Japanese Silver and Gold Bowl, Mitsukoshi, Japan - Taisho, Early 20th Century

£6,500.00

Description

This large Japanese silver bowl, inlaid with gold, was made by Mitsukoshi. The design is glorious; the bowl was made to resemble an open multi-petalled chrysanthemum flower. It was made in Japan during the first quarter of the 20th century, during the Taisho period, when the Japanese had the best and most skilful metal workers in the world, producing superbly hand-crafted silverware.

Japanese metalworkers had a long tradition of combining a variety of different metals within one piece, usually described as ‘mixed metal’ objects and this bowl has fine gold inlaid in some places, accenting the fine details of the flowers. The workmanship is of very high quality and the silver is of good gauge and is of a purity at least equivalent to sterling but probably higher. The design is timeless and elegant: contemporary today, it must have appeared shockingly avant garde when it was created about a hundred years ago! This bowl would be given pride of place in a room with any style of interior décor, contemporary or traditional.

The bowl has twenty-four narrow petal shape segments. Each petal segment is convex, enhancing the comparison with a flower. There is a circular boss to the centre of the bottom of the bowl. To the inside, this boss has been delicately punched around the edge, to a depth of about three rows, which gives the illusion that the boss is the central part of a flower. The intriguing way in which the panels reflect off each other across the bowl add movement and again create an illusion, blurring the distinction between reality and fantasy.

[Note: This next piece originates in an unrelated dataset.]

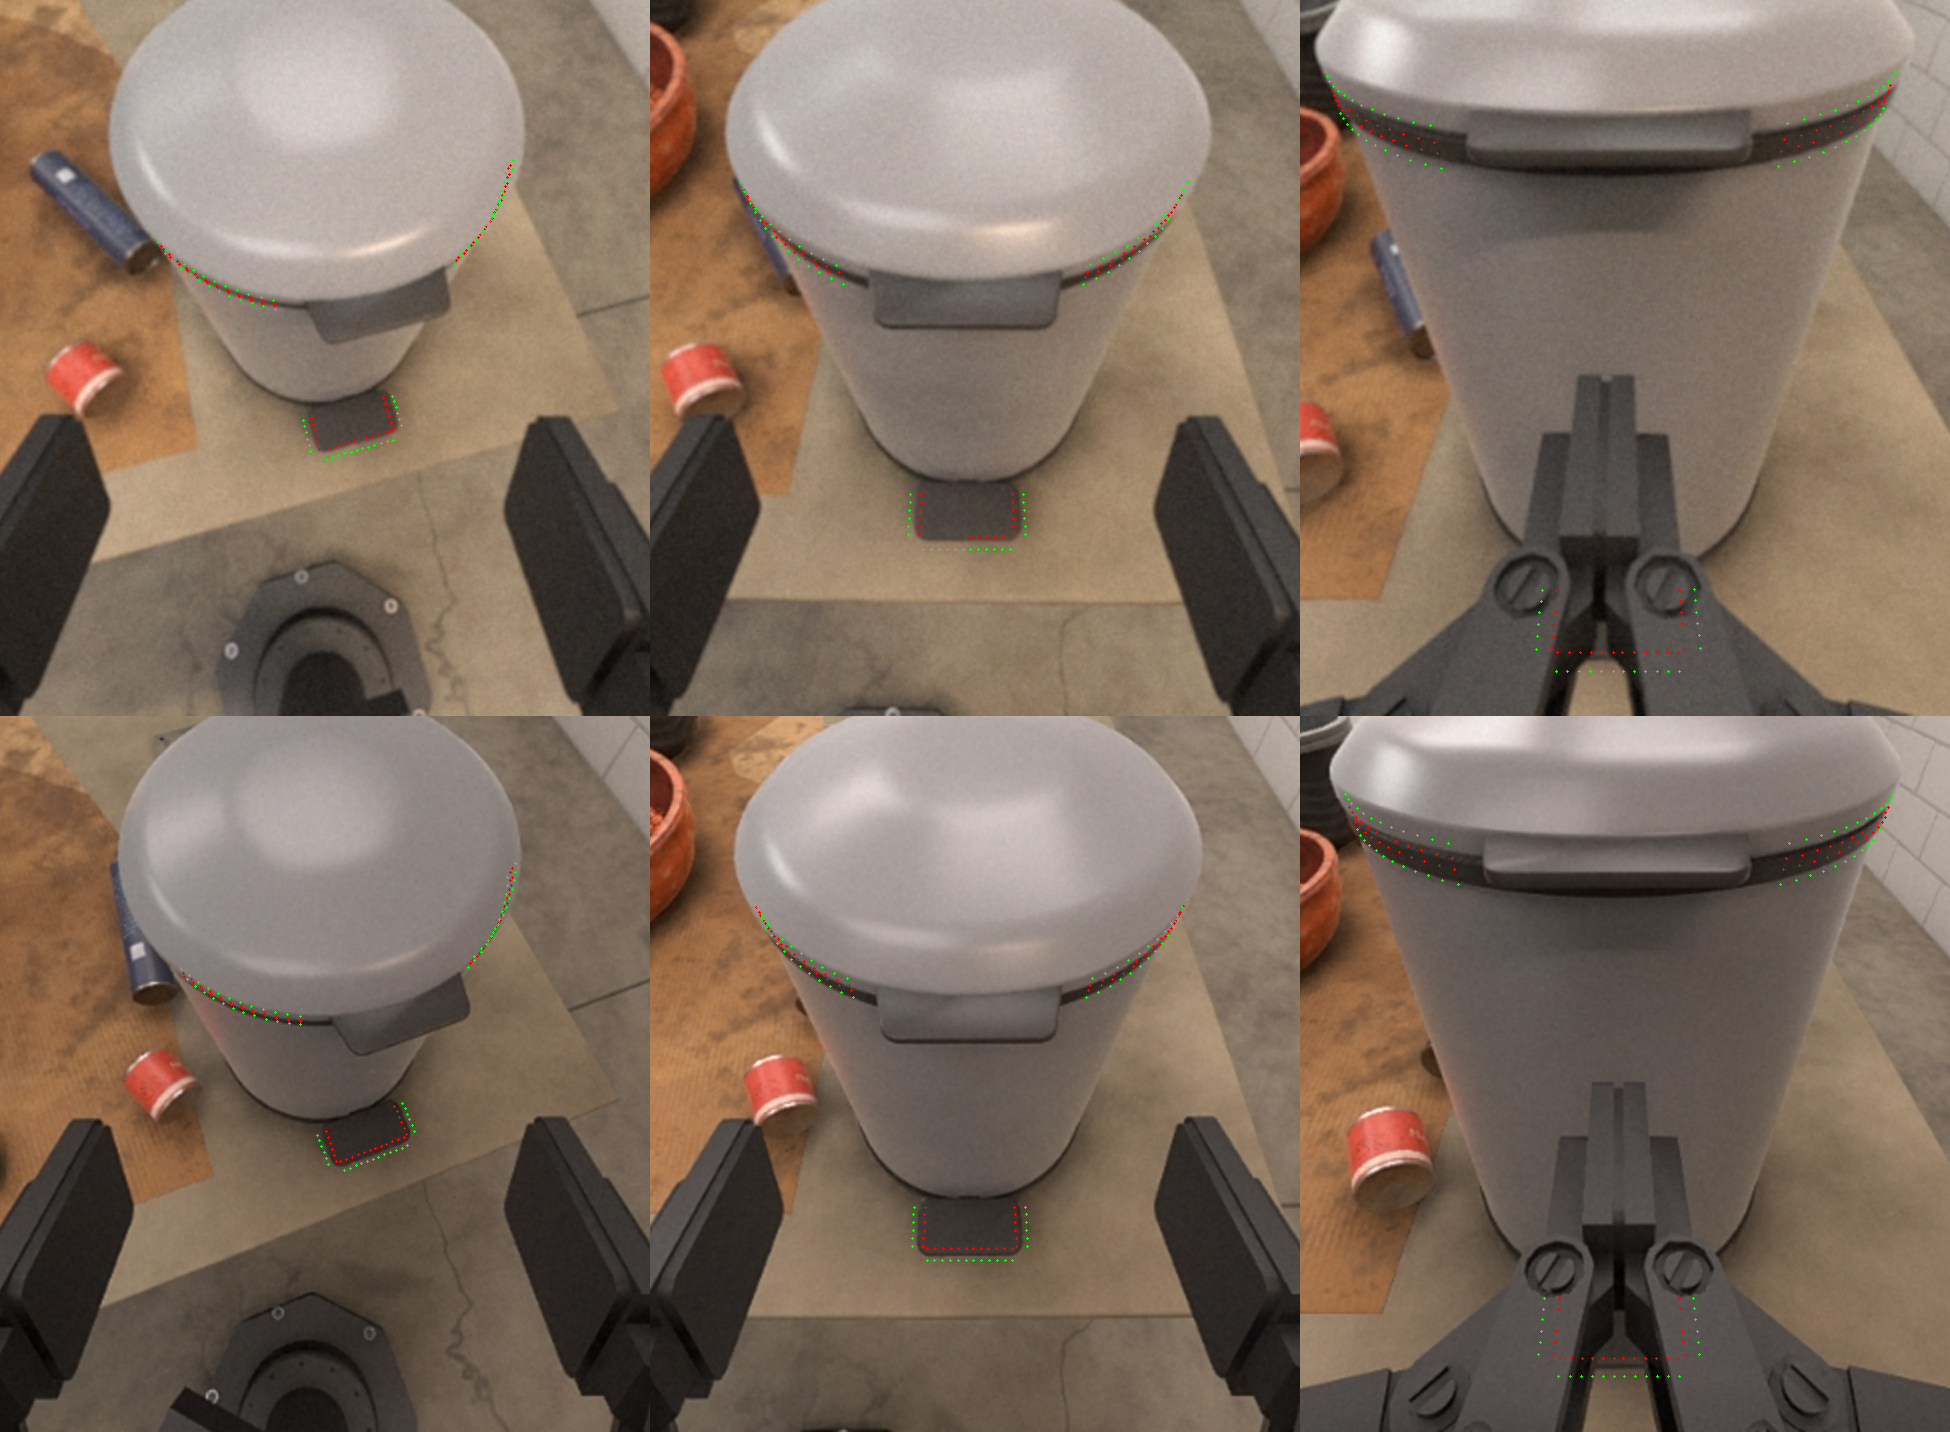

The exterior of the bowl has been ornamented with simple but very refined line drawings of flowers, which have been chased. The four flowers featured are the lily, paeony, cherry blossom and narcissus. Although the last, known in Japan as suisen, is not an indigenous species, it is well known and loved there. The bulbs were introduced to Japan about seven hundred years ago and now grow wild in some places. All the flowers have been depicted in a naturalistic style, complete with their foliage, stems and buds, or, in the case of the cherry blossom, as a small branch filled with flowers. The stamens to the lily flower and opening lily bud have been inlaid with gold, a technique known as zogon, as have the stamens of the blowsy paeony flower. The centres of each cherry flower have an area of gold inlay as do the open narcissus flowers. In these, three small circles of silver lie within the field of gold inlay, which has created the illusion of a little face peeping out of each flower.

The bowl is supported by three curling chrysanthemum leaf legs whose stems terminate in small balls, forming the feet. The leaves have been expertly shaded by well judged punch strokes in just the right places, enhancing realism. Around the edge of the boss and moving upwards from it are three overlapping rows of petals with each row comprising nine petals. The central fold of each petal has been expertly defined by two small incised lines. This represents the centre of the underside of a chrysanthemum flower, the part which attaches to the stem.

There are very clear and well struck marks in Japanese characters to the boss at the centre of the underside of the base. These state that the metal is silver and that the bowl was manufactured by the firm Mitsukoshi. This bowl would have been sold in one of its high-end department stores.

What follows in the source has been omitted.